The walk off can be a bit tricky – I have heard of people getting off track and ending up with unplanned rappels. Below is a map showing the route, including the walk off as well as photos and details of our climb.
It should be noted that this climb is in a terrain trap and is highly exposed to avalanche risk. It should only be attempted when avalanche risk is low. Even then, we carried transceivers, probes and shovels.
Beta:
- a long rambling multi-pitch, mostly WI2 with some steep walks
- about 350 meters
- high avalanche exposure
- best done early season, before snow accumulates above the climb
- we ended up doing 6 pitches
- the approach is about 3.5 km, 1.5 – 2 hours
- the descent is a walk off or rappel the route from v-threads
- one rope is sufficient but if you choose to rappel, you might want two to reduce the number of rappels
- Gear: walkie talkies would have been useful
Planning
Check avalanche risk at the Avalanche Canada website.
Check the weather forecast at SpotWx.
You will need a Kananaskis Conservation Pass to park at the trail head. Buy one online here.
Access
Park at the Galatea Trailhead on Highway 40 in Kananaskis Country.
The map below shows our route, the light blue line, recorded on Gaia GPS. We started at the picnic table icon which marks the Galatea parking lot. The dark blue line is our route to Agent Orange, an ice climbing crag. It shares the same starting trail as Sinatra Falls.

The Approach
Take the trail down from the parking lot, through the forest to the Kananaskis River. Cross the river on the suspension bridge. Follow the trail through the forest to another, smaller bridge. On the other side of the bridge, the trail makes a T-intersection. Turn right to get on the Terrace Trail.
Follow the Terrace Trail past the major drainage off Mount Kidd which is the summer scramble route. Continue to the next drainage and watch for the turn off to Sinatra Falls.
A piece of cordellette tied to a tree is the first clue that you have reached the turn-off.

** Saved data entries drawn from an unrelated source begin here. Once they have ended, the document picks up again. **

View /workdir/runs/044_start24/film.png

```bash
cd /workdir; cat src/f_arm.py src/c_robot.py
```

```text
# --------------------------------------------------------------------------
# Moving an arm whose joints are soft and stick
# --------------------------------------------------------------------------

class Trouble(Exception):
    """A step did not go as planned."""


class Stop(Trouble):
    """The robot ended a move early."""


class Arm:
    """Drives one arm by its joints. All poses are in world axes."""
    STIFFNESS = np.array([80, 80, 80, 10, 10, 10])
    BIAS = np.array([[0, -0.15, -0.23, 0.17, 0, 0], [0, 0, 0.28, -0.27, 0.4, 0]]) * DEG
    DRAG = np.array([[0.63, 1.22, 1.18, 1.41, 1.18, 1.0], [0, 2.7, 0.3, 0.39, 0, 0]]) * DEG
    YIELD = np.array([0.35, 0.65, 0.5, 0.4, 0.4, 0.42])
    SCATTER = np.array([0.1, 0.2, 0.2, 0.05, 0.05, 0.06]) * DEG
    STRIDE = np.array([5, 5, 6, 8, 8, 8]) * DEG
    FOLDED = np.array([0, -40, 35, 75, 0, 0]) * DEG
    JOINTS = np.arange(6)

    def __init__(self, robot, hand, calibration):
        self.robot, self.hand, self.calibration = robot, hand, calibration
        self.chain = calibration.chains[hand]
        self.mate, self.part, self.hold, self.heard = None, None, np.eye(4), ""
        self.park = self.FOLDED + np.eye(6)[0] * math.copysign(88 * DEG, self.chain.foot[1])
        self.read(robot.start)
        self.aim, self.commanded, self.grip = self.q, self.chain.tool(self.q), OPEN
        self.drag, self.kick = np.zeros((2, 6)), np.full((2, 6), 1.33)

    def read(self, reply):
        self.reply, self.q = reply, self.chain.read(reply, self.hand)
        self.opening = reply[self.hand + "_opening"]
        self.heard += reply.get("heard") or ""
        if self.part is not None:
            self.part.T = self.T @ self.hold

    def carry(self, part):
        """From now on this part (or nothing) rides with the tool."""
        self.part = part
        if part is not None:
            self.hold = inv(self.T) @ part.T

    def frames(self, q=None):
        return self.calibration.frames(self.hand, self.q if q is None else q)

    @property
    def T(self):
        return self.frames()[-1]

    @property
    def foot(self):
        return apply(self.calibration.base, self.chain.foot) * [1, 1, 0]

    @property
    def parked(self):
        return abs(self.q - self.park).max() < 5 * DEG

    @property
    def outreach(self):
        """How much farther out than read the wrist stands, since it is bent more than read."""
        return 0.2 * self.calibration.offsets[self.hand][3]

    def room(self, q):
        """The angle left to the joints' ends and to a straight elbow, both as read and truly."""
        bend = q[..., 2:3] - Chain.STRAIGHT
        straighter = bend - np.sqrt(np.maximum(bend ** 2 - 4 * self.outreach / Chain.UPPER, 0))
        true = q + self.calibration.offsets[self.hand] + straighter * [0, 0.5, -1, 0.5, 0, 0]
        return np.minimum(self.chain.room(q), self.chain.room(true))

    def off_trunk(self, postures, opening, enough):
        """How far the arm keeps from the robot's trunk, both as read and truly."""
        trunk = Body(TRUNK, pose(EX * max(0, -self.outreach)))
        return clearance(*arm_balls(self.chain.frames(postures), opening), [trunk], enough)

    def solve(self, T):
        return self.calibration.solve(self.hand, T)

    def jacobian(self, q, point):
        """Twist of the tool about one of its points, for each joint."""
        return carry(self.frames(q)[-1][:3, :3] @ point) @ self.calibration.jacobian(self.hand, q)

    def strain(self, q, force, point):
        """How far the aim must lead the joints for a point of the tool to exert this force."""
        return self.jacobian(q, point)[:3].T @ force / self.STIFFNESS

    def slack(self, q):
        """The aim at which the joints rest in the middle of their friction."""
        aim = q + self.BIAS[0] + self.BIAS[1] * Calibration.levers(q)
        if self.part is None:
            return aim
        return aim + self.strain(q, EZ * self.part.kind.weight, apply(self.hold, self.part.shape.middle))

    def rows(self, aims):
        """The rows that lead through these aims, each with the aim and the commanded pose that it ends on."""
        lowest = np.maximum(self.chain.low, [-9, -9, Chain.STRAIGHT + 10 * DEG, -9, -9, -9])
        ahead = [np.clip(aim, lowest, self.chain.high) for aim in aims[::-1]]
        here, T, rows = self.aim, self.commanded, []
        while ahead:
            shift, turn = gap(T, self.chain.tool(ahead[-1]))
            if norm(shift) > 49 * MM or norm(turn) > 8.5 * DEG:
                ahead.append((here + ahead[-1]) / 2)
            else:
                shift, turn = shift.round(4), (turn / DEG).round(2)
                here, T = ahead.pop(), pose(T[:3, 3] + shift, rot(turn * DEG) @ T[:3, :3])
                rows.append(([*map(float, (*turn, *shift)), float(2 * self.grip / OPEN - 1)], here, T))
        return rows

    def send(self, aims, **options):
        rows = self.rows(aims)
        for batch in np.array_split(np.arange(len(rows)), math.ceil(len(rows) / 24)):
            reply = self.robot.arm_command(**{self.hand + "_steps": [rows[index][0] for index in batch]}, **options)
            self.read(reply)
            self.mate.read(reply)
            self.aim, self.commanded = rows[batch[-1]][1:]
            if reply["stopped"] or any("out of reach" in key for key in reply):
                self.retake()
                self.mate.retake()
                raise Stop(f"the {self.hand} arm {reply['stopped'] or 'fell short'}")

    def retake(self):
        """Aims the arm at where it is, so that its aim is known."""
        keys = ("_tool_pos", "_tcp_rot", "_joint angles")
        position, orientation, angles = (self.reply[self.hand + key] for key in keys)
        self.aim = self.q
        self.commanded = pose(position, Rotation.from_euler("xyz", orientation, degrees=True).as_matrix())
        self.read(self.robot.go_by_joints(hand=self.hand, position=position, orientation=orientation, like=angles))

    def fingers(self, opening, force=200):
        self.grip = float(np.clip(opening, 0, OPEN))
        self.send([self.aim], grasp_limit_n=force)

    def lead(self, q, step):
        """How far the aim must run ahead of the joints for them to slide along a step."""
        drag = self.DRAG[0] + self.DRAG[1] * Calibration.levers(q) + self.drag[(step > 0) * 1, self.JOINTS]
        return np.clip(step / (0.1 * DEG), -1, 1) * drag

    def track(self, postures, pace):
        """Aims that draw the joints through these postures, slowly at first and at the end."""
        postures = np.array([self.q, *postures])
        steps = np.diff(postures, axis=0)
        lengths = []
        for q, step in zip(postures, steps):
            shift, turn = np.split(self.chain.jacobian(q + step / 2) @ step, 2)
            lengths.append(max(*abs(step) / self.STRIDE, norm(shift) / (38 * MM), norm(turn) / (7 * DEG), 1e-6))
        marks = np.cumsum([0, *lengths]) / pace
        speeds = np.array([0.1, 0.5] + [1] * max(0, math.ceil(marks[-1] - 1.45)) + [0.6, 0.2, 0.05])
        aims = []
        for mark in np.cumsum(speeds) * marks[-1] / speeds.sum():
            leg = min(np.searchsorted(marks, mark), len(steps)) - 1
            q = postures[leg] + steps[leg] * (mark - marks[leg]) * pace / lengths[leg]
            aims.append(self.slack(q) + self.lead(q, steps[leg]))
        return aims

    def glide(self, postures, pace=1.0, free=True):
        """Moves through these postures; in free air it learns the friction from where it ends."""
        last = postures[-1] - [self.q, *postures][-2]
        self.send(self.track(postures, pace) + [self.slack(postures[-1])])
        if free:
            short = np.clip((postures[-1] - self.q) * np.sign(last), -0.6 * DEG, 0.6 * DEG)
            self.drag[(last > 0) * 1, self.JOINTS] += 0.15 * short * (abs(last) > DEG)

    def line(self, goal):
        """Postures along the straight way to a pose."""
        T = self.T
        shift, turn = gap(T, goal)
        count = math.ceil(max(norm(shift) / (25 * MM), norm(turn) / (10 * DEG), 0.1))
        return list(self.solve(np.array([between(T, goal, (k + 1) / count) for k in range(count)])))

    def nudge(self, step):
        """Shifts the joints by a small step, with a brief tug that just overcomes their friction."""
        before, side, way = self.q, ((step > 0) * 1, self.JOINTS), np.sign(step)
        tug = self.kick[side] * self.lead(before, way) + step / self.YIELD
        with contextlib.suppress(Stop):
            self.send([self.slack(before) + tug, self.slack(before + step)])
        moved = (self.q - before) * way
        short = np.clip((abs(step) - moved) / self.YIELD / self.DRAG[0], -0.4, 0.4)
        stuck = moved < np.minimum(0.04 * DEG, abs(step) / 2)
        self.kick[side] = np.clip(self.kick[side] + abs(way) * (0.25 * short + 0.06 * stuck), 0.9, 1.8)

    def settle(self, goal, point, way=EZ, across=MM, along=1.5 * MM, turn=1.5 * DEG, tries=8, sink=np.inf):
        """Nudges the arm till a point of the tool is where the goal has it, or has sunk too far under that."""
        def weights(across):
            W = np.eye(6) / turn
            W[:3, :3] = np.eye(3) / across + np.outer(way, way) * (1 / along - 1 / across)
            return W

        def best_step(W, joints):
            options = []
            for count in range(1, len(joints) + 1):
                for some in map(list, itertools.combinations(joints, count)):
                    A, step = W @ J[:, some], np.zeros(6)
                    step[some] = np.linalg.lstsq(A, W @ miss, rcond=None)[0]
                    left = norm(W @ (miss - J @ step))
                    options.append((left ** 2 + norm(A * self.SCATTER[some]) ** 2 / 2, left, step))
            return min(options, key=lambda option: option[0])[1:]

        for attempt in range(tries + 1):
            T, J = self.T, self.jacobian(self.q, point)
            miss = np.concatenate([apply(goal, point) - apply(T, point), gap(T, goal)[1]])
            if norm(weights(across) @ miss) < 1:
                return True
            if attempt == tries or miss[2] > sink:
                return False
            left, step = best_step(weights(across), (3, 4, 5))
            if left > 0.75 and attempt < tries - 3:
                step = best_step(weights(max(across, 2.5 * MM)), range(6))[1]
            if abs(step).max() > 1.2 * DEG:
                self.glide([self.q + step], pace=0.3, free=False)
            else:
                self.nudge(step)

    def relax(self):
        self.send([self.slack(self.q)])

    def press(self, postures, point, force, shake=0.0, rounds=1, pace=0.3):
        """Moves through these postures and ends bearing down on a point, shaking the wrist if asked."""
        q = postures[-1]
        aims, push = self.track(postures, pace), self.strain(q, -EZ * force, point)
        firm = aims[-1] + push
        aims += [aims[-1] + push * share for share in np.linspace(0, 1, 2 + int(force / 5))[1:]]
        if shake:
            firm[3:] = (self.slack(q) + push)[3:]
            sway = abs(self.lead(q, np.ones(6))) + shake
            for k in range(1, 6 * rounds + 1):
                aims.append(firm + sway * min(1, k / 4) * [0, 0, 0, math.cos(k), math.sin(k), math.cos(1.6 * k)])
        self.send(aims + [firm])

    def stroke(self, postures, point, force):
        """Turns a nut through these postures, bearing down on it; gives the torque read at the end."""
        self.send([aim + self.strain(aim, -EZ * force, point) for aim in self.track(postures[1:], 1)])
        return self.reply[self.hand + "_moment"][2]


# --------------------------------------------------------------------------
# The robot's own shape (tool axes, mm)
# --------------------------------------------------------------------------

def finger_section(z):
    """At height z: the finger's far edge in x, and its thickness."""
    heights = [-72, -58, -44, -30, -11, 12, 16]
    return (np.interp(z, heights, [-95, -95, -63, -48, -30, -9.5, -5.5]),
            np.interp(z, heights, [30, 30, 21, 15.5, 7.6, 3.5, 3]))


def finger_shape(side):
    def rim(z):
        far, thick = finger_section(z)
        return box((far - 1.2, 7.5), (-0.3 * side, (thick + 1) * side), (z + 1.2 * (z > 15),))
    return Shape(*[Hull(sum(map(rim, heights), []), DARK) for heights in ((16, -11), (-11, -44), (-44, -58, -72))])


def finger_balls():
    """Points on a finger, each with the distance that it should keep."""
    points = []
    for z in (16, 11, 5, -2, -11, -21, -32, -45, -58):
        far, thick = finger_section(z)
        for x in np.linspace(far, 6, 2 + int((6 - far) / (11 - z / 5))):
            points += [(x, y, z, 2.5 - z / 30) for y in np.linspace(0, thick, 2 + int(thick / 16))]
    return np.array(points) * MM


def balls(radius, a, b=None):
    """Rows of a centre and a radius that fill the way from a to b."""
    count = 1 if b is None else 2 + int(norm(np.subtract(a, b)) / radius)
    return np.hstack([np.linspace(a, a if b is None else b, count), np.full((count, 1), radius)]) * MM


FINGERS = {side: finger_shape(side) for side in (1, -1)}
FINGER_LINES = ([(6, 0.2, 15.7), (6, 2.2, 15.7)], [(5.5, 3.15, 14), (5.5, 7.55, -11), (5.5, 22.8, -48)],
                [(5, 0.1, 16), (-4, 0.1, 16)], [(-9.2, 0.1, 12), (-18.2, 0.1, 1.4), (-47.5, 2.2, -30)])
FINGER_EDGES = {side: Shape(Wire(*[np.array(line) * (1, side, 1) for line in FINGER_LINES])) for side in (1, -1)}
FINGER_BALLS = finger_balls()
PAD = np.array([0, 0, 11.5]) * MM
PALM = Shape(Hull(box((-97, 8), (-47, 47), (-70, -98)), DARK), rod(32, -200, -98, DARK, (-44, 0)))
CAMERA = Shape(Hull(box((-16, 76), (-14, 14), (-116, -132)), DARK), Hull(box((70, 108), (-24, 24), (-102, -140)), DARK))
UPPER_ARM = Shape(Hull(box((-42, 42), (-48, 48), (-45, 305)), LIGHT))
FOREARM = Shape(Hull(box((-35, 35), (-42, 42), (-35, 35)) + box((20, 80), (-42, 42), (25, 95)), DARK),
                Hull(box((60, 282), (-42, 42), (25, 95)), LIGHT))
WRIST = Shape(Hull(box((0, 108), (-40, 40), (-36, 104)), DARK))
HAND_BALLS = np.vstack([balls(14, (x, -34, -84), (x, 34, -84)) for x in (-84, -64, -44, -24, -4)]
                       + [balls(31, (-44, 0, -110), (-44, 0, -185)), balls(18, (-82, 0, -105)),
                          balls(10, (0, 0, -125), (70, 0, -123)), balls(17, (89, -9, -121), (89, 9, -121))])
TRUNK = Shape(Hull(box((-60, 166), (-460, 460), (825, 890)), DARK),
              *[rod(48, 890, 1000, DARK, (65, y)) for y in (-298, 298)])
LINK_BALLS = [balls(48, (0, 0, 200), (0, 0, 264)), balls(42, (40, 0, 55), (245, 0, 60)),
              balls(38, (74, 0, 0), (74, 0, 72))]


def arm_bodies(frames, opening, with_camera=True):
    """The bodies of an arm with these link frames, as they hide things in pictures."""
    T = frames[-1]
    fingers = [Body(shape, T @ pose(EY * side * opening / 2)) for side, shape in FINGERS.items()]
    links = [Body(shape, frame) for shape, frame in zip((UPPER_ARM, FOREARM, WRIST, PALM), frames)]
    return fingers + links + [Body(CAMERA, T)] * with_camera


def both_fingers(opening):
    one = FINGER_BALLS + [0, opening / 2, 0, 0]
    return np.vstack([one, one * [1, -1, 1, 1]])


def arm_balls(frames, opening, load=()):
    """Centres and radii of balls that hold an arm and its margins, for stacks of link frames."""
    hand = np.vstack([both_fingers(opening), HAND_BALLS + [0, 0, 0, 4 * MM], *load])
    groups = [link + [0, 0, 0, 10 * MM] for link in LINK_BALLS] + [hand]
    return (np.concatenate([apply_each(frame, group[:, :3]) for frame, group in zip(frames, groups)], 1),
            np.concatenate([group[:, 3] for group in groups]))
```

Behind that, the route is marked with flagging tape.

When we left the main trail, we immediately lost the trail (if one exists) and started bushwhacking.

The forest is open and it was pretty easy to move through.
The route is marked on some apps such as Gaia GPS and AllTrails (download the Terrace Trail – Sinatra Falls is the shorter line that goes up the east side of Mount Kidd).
If you are planning to walk off, this is a good time to start looking at the descent route. This photo shows the area of the descent route marked with a black arrow. More on this below under “The Descent.”


We started to see the climb through the trees in the distance.
We found the drainage below the falls and followed it up.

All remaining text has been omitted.